My question: what does No places were found on the boundary where Coordinate was True mean? As far I can see I have specified the faces of the cylinder correctly in the NeumannValue boundary conditions. Any help is much appreciated.

• Use NeumannValue[1 - u[x, y, z], x^2 + y^2 >= 0.9999]. Oct 10, 2020 at 12:40
• @flinty NeumannValue[1 - u[x, y, z], x^2 + y^2 >= 0.99] works for me, but any number greater than 0.99 doesn't work and I get the same error as before. What's going on here?
– Deep
Oct 10, 2020 at 12:47
• I suspect it could be due to the discretization of the cylinder. Oct 10, 2020 at 12:49
• @flinty Thanks a lot. How can I refine the discretization?
– Deep
Oct 10, 2020 at 12:53

To avoid having to tweak the boundary condition, load the finite elements package and make an actual mesh:

<< NDSolveFEM

mesh = ToElementMesh @ Cylinder[{{0, 0, 0}, {0, 0, 1}}, 1];

NDSolveValue[
{
Laplacian[u[x, y, z], {x, y, z}] ==
+ NeumannValue[0, z == 0]
+ NeumannValue[0, z == 1]
+ NeumannValue[1 - u[x, y, z], x^2 + y^2 == 1]
},
u,
Element[{x, y, z}, mesh]
]


By default the mesh will be second-order, and perhaps this is why it is able to handle the curved boundary properly. It seems that ToElementMesh is able to handle curved boundaries much better than the default discretisation method used by NDSolveValue.

• Thanks a lot. Your solution works. Do you know how I can make the mesh finer?
– Deep
Oct 11, 2020 at 4:38
• @Deep Take a look at the Element Mesh Generation tutorial and the options for ToElementMesh.
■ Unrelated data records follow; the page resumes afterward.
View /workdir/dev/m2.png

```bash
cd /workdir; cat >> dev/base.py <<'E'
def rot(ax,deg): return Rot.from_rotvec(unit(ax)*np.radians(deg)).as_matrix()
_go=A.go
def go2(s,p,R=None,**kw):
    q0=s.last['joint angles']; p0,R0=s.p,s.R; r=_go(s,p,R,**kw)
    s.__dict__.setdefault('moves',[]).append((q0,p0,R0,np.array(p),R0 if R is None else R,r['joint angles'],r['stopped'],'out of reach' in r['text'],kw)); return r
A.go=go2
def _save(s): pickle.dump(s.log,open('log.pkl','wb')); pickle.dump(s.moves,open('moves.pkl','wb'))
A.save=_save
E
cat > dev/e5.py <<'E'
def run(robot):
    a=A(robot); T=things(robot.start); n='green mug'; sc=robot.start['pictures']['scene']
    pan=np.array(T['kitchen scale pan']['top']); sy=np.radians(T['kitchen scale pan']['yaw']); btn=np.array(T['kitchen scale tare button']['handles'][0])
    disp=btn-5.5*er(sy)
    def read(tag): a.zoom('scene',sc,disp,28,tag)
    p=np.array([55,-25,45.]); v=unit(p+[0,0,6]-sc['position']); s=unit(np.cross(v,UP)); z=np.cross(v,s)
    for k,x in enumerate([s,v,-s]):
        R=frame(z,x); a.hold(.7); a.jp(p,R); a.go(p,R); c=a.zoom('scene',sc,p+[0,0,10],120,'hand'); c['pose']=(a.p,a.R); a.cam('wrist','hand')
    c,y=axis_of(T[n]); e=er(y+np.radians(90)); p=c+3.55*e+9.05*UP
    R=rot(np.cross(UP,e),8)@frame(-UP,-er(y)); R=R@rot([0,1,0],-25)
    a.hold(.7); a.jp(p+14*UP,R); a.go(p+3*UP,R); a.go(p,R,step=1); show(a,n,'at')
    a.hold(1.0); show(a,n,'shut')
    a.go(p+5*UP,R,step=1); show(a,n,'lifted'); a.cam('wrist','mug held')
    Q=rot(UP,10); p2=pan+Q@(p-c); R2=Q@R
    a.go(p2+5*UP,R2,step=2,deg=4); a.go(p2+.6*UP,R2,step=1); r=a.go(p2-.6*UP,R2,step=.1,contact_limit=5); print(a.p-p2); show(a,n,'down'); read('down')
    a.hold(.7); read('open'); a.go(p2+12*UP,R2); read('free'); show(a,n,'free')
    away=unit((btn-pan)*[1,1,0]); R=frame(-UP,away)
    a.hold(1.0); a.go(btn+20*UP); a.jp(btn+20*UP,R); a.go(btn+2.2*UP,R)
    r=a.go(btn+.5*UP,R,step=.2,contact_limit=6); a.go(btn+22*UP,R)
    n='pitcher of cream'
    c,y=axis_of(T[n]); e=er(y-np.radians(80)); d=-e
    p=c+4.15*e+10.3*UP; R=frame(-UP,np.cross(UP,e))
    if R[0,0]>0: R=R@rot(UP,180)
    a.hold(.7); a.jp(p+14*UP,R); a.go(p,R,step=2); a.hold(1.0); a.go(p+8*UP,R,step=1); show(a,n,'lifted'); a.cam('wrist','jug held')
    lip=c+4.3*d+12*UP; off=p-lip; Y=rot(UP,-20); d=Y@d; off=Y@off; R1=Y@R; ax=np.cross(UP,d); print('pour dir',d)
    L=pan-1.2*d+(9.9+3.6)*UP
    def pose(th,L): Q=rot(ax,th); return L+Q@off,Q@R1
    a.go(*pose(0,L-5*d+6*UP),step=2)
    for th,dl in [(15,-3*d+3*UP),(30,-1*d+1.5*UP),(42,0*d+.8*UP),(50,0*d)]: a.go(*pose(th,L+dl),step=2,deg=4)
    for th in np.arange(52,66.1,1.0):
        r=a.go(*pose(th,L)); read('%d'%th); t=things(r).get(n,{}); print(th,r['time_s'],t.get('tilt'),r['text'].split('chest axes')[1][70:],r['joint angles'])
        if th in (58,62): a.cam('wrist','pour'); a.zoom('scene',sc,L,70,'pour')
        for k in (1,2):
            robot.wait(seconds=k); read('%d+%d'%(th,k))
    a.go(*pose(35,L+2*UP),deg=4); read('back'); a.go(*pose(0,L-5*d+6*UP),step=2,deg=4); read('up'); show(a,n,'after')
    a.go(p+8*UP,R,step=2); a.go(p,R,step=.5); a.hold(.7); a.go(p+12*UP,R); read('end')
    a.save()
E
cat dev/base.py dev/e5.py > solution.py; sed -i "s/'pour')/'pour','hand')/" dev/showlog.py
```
Most useful to you will be the options MaxCellMeasure and "MaxBoundaryCellMeasure". Oct 11, 2020 at 12:23

The OP indicated that they are on version 11.0 that does not include the OpenCascadeLink. I do not have version 11, so I do not know if this works, but it does not depend on OpenCascade. Note that the curved surface came out as ElementMarker==3 in this case.

Needs["NDSolveFEM"]
c1 = Cylinder[{{0, 0, 0}, {0, 0, 1}}, 1];
bmesh = ToBoundaryMesh[c1];
groups = bmesh["BoundaryElementMarkerUnion"];
temp = Most[Range[0, 1, 1/(Length[groups])]];
colors = ColorData["BrightBands"][#] & /@ temp
bmesh["Wireframe"["MeshElementStyle" -> FaceForm /@ colors]]
mesh = ToElementMesh[bmesh];
mesh["Wireframe"]
ufun = NDSolveValue[{Laplacian[u[x, y, z], {x, y, z}] ==
NeumannValue[1 - u[x, y, z], ElementMarker == 3]},
u, {x, y, z} ∈ mesh];
SliceContourPlot3D[
ufun[x, y, z], "CenterPlanes", {x, y, z} ∈
Cylinder[{{0, 0, 0}, {0, 0, 1}}, 1], PlotLegends -> Automatic]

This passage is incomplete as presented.